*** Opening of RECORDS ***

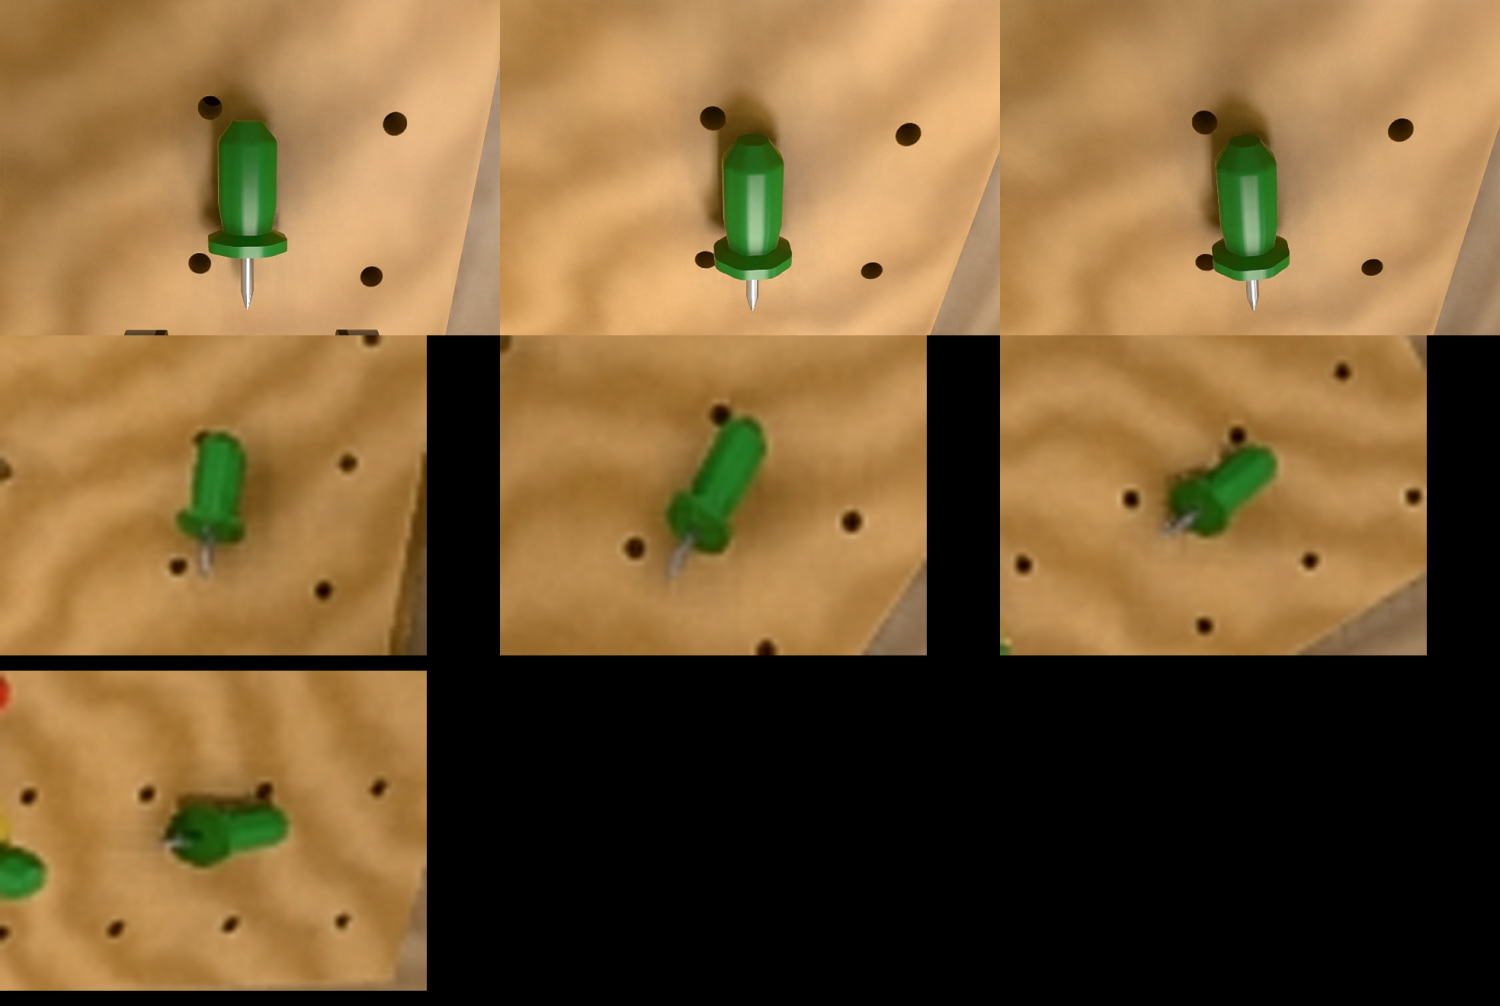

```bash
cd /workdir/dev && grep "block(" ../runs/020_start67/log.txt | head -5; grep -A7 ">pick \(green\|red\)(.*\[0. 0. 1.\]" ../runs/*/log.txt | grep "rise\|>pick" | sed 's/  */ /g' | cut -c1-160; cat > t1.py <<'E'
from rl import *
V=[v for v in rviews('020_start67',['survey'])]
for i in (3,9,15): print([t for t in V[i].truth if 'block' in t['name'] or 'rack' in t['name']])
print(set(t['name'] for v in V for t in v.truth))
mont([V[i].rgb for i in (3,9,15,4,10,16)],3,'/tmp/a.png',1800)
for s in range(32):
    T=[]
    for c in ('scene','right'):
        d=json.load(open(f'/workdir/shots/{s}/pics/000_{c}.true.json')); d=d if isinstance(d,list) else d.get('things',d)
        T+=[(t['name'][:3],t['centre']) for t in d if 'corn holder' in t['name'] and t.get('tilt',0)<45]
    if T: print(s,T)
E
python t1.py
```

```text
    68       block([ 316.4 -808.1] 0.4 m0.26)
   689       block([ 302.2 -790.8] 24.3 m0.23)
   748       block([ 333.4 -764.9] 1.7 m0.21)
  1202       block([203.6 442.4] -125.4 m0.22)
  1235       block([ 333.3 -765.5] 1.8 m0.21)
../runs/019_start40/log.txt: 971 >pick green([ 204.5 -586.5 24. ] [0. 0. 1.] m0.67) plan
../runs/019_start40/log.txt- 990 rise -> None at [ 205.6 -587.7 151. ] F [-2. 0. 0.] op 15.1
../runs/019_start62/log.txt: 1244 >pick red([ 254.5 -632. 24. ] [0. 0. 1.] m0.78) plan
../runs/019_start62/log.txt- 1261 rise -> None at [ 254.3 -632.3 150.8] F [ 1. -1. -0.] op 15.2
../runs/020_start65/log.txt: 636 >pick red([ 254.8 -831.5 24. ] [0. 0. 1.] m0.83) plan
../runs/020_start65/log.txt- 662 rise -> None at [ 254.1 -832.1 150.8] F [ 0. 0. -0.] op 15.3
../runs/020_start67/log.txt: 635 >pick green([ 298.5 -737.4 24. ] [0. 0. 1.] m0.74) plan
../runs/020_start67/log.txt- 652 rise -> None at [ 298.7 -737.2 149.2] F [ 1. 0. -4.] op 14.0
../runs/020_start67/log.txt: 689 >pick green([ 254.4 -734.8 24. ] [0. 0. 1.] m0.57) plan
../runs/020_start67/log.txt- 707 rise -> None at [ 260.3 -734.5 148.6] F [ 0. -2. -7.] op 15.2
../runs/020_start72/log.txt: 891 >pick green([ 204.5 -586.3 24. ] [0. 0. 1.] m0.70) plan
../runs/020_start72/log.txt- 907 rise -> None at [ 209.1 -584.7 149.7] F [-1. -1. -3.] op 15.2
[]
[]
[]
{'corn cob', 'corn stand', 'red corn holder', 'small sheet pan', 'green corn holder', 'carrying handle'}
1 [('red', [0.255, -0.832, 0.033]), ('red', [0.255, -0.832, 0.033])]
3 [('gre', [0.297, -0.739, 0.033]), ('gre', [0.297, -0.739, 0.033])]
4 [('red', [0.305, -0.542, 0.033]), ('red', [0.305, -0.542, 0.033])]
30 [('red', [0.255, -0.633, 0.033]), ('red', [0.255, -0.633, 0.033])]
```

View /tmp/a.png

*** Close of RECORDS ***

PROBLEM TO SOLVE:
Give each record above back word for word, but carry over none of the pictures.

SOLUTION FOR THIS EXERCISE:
```bash
cd /workdir/dev && grep "block(" ../runs/020_start67/log.txt | head -5; grep -A7 ">pick \(green\|red\)(.*\[0. 0. 1.\]" ../runs/*/log.txt | grep "rise\|>pick" | sed 's/  */ /g' | cut -c1-160; cat > t1.py <<'E'
from rl import *
V=[v for v in rviews('020_start67',['survey'])]
for i in (3,9,15): print([t for t in V[i].truth if 'block' in t['name'] or 'rack' in t['name']])
print(set(t['name'] for v in V for t in v.truth))
mont([V[i].rgb for i in (3,9,15,4,10,16)],3,'/tmp/a.png',1800)
for s in range(32):
    T=[]
    for c in ('scene','right'):
        d=json.load(open(f'/workdir/shots/{s}/pics/000_{c}.true.json')); d=d if isinstance(d,list) else d.get('things',d)
        T+=[(t['name'][:3],t['centre']) for t in d if 'corn holder' in t['name'] and t.get('tilt',0)<45]
    if T: print(s,T)
E
python t1.py
```

```text
    68       block([ 316.4 -808.1] 0.4 m0.26)
   689       block([ 302.2 -790.8] 24.3 m0.23)
   748       block([ 333.4 -764.9] 1.7 m0.21)
  1202       block([203.6 442.4] -125.4 m0.22)
  1235       block([ 333.3 -765.5] 1.8 m0.21)
../runs/019_start40/log.txt: 971 >pick green([ 204.5 -586.5 24. ] [0. 0. 1.] m0.67) plan
../runs/019_start40/log.txt- 990 rise -> None at [ 205.6 -587.7 151. ] F [-2. 0. 0.] op 15.1
../runs/019_start62/log.txt: 1244 >pick red([ 254.5 -632. 24. ] [0. 0. 1.] m0.78) plan
../runs/019_start62/log.txt- 1261 rise -> None at [ 254.3 -632.3 150.8] F [ 1. -1. -0.] op 15.2
../runs/020_start65/log.txt: 636 >pick red([ 254.8 -831.5 24. ] [0. 0. 1.] m0.83) plan
../runs/020_start65/log.txt- 662 rise -> None at [ 254.1 -832.1 150.8] F [ 0. 0. -0.] op 15.3
../runs/020_start67/log.txt: 635 >pick green([ 298.5 -737.4 24. ] [0. 0. 1.] m0.74) plan
../runs/020_start67/log.txt- 652 rise -> None at [ 298.7 -737.2 149.2] F [ 1. 0. -4.] op 14.0
../runs/020_start67/log.txt: 689 >pick green([ 254.4 -734.8 24. ] [0. 0. 1.] m0.57) plan
../runs/020_start67/log.txt- 707 rise -> None at [ 260.3 -734.5 148.6] F [ 0. -2. -7.] op 15.2
../runs/020_start72/log.txt: 891 >pick green([ 204.5 -586.3 24. ] [0. 0. 1.] m0.70) plan
../runs/020_start72/log.txt- 907 rise -> None at [ 209.1 -584.7 149.7] F [-1. -1. -3.] op 15.2
[]
[]
[]
{'corn cob', 'corn stand', 'red corn holder', 'small sheet pan', 'green corn holder', 'carrying handle'}
1 [('red', [0.255, -0.832, 0.033]), ('red', [0.255, -0.832, 0.033])]
3 [('gre', [0.297, -0.739, 0.033]), ('gre', [0.297, -0.739, 0.033])]
4 [('red', [0.305, -0.542, 0.033]), ('red', [0.305, -0.542, 0.033])]
30 [('red', [0.255, -0.633, 0.033]), ('red', [0.255, -0.633, 0.033])]
```

View /tmp/a.png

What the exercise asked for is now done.